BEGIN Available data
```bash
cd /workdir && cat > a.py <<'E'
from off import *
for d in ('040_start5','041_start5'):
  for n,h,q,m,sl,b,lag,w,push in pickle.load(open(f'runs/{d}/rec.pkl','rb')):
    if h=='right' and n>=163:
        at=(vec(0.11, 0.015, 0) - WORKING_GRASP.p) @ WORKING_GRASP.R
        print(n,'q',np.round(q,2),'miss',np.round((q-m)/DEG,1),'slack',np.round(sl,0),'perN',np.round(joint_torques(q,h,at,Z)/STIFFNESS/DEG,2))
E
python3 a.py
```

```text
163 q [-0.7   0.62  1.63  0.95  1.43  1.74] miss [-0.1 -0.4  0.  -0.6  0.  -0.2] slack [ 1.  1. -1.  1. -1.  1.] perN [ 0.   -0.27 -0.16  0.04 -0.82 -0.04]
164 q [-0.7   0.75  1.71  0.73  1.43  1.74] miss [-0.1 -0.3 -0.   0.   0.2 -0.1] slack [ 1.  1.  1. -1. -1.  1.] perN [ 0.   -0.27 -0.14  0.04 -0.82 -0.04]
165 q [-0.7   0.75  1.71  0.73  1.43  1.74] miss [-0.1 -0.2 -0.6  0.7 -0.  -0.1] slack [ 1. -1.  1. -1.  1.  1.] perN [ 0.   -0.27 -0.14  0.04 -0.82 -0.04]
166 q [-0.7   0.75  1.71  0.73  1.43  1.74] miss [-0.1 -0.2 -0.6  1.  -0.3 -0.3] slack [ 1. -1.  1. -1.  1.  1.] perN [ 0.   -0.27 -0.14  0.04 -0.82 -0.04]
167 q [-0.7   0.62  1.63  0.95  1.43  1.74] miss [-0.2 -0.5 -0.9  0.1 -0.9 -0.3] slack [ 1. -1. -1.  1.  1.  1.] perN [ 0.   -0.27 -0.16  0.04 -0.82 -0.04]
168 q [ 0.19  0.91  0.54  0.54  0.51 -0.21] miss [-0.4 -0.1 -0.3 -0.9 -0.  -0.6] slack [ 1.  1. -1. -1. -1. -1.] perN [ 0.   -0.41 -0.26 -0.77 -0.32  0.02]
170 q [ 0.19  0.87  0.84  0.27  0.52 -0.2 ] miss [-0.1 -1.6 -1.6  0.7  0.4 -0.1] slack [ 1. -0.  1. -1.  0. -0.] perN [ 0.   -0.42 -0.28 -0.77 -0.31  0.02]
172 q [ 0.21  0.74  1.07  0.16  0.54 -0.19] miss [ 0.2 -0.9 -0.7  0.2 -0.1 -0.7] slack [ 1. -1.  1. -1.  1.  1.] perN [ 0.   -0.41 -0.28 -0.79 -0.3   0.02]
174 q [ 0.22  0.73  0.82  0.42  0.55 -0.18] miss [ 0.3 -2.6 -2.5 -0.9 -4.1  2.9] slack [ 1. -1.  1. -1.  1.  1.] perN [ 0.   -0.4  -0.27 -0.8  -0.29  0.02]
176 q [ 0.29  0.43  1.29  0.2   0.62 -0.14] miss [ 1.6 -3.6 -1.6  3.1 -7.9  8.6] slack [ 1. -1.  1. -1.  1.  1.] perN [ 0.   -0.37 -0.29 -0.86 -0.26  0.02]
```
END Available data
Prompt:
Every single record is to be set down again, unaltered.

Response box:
```bash
cd /workdir && cat > a.py <<'E'
from off import *
for d in ('040_start5','041_start5'):
  for n,h,q,m,sl,b,lag,w,push in pickle.load(open(f'runs/{d}/rec.pkl','rb')):
    if h=='right' and n>=163:
        at=(vec(0.11, 0.015, 0) - WORKING_GRASP.p) @ WORKING_GRASP.R
        print(n,'q',np.round(q,2),'miss',np.round((q-m)/DEG,1),'slack',np.round(sl,0),'perN',np.round(joint_torques(q,h,at,Z)/STIFFNESS/DEG,2))
E
python3 a.py
```

```text
163 q [-0.7   0.62  1.63  0.95  1.43  1.74] miss [-0.1 -0.4  0.  -0.6  0.  -0.2] slack [ 1.  1. -1.  1. -1.  1.] perN [ 0.   -0.27 -0.16  0.04 -0.82 -0.04]
164 q [-0.7   0.75  1.71  0.73  1.43  1.74] miss [-0.1 -0.3 -0.   0.   0.2 -0.1] slack [ 1.  1.  1. -1. -1.  1.] perN [ 0.   -0.27 -0.14  0.04 -0.82 -0.04]
165 q [-0.7   0.75  1.71  0.73  1.43  1.74] miss [-0.1 -0.2 -0.6  0.7 -0.  -0.1] slack [ 1. -1.  1. -1.  1.  1.] perN [ 0.   -0.27 -0.14  0.04 -0.82 -0.04]
166 q [-0.7   0.75  1.71  0.73  1.43  1.74] miss [-0.1 -0.2 -0.6  1.  -0.3 -0.3] slack [ 1. -1.  1. -1.  1.  1.] perN [ 0.   -0.27 -0.14  0.04 -0.82 -0.04]
167 q [-0.7   0.62  1.63  0.95  1.43  1.74] miss [-0.2 -0.5 -0.9  0.1 -0.9 -0.3] slack [ 1. -1. -1.  1.  1.  1.] perN [ 0.   -0.27 -0.16  0.04 -0.82 -0.04]
168 q [ 0.19  0.91  0.54  0.54  0.51 -0.21] miss [-0.4 -0.1 -0.3 -0.9 -0.  -0.6] slack [ 1.  1. -1. -1. -1. -1.] perN [ 0.   -0.41 -0.26 -0.77 -0.32  0.02]
170 q [ 0.19  0.87  0.84  0.27  0.52 -0.2 ] miss [-0.1 -1.6 -1.6  0.7  0.4 -0.1] slack [ 1. -0.  1. -1.  0. -0.] perN [ 0.   -0.42 -0.28 -0.77 -0.31  0.02]
172 q [ 0.21  0.74  1.07  0.16  0.54 -0.19] miss [ 0.2 -0.9 -0.7  0.2 -0.1 -0.7] slack [ 1. -1.  1. -1.  1.  1.] perN [ 0.   -0.41 -0.28 -0.79 -0.3   0.02]
174 q [ 0.22  0.73  0.82  0.42  0.55 -0.18] miss [ 0.3 -2.6 -2.5 -0.9 -4.1  2.9] slack [ 1. -1.  1. -1.  1.  1.] perN [ 0.   -0.4  -0.27 -0.8  -0.29  0.02]
176 q [ 0.29  0.43  1.29  0.2   0.62 -0.14] miss [ 1.6 -3.6 -1.6  3.1 -7.9  8.6] slack [ 1. -1.  1. -1.  1.  1.] perN [ 0.   -0.37 -0.29 -0.86 -0.26  0.02]
```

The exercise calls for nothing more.